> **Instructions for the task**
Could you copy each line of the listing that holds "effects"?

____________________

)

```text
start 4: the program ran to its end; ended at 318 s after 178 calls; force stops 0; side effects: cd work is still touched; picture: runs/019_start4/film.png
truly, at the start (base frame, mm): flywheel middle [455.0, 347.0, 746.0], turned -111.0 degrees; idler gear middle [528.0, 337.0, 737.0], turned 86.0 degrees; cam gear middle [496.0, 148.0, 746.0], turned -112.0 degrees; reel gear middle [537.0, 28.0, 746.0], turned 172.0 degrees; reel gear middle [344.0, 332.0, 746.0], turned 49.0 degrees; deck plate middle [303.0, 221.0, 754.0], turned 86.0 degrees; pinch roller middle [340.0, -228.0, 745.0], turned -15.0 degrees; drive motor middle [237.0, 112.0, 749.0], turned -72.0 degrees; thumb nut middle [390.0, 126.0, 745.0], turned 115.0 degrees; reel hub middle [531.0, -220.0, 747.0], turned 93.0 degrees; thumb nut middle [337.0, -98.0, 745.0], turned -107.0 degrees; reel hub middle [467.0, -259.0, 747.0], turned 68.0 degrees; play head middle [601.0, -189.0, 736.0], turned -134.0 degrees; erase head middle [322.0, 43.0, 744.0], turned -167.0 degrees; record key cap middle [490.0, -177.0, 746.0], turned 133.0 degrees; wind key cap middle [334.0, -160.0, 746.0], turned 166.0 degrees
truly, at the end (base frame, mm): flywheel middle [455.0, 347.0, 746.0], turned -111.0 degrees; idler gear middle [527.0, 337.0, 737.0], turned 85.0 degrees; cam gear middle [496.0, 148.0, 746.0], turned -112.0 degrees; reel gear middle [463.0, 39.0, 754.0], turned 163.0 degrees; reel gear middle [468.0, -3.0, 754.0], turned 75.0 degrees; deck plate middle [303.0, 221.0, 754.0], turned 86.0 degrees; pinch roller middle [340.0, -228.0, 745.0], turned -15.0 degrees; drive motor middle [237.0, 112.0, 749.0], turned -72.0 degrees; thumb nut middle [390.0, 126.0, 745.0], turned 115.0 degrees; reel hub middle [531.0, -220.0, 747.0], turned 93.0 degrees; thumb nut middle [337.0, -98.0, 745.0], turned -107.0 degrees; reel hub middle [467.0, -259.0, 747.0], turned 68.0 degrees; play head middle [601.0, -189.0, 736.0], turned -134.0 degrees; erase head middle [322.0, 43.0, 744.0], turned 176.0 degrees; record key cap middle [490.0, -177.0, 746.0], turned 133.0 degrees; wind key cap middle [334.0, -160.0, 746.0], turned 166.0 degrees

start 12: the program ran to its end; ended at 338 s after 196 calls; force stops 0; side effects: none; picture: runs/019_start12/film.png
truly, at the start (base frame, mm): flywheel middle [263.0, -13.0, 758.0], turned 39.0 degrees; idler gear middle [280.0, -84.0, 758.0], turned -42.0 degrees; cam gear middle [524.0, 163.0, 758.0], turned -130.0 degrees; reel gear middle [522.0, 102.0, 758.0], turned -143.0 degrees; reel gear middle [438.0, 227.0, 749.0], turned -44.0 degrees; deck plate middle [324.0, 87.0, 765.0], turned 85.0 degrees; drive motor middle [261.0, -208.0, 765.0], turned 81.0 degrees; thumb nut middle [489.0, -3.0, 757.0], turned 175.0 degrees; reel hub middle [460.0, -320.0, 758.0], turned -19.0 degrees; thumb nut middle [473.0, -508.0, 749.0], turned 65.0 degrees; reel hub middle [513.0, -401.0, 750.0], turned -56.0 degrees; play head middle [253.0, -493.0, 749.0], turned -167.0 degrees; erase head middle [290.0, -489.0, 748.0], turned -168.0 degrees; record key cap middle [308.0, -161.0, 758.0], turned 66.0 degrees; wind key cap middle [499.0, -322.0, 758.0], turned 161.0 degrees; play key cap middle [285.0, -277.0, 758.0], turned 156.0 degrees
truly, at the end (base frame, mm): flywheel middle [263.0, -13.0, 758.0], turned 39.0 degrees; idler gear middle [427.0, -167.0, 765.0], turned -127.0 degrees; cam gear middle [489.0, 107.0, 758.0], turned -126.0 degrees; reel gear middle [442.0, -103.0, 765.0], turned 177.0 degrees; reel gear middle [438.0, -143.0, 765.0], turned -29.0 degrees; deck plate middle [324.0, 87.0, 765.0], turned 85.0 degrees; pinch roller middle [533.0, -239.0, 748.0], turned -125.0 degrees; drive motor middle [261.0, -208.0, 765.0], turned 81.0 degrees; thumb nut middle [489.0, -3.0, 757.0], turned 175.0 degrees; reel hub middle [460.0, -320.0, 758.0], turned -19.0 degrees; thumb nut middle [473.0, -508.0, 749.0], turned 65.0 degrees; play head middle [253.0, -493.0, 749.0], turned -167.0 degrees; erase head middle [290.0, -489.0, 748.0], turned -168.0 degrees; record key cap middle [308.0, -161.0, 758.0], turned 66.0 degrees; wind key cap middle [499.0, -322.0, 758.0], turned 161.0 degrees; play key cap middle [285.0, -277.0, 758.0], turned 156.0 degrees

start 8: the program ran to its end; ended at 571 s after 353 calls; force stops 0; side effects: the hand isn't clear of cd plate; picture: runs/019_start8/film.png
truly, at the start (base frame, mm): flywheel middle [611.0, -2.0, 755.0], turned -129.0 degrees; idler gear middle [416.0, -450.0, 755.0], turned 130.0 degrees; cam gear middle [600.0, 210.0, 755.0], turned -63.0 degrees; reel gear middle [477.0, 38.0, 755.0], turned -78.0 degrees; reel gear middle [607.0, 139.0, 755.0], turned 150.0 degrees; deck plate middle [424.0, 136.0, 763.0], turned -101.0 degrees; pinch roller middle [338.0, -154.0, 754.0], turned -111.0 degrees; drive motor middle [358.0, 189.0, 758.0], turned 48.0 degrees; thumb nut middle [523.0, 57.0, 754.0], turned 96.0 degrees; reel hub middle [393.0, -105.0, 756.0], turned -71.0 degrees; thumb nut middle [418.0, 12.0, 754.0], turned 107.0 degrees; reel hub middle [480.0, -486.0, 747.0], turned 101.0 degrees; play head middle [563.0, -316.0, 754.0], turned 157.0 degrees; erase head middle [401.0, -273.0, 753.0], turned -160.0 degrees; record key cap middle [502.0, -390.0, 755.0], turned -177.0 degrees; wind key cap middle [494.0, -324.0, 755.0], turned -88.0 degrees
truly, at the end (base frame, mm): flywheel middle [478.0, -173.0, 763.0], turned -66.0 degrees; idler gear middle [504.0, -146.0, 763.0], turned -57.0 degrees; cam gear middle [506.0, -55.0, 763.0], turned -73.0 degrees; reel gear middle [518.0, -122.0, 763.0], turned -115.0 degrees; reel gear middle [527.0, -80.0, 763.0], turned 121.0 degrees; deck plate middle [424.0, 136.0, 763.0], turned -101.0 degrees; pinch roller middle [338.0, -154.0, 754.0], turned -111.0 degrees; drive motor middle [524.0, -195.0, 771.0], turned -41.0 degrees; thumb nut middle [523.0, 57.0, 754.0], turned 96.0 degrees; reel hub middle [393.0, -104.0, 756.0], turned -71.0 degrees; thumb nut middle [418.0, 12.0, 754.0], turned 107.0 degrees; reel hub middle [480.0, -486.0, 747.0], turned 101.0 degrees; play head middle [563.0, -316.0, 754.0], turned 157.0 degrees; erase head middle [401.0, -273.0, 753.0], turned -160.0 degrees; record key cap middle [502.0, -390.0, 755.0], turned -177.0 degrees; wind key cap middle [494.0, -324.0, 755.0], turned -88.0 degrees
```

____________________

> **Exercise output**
start 4: the program ran to its end; ended at 318 s after 178 calls; force stops 0; side effects: cd work is still touched; picture: runs/019_start4/film.png
start 12: the program ran to its end; ended at 338 s after 196 calls; force stops 0; side effects: none; picture: runs/019_start12/film.png
start 8: the program ran to its end; ended at 571 s after 353 calls; force stops 0; side effects: the hand isn't clear of cd plate; picture: runs/019_start8/film.png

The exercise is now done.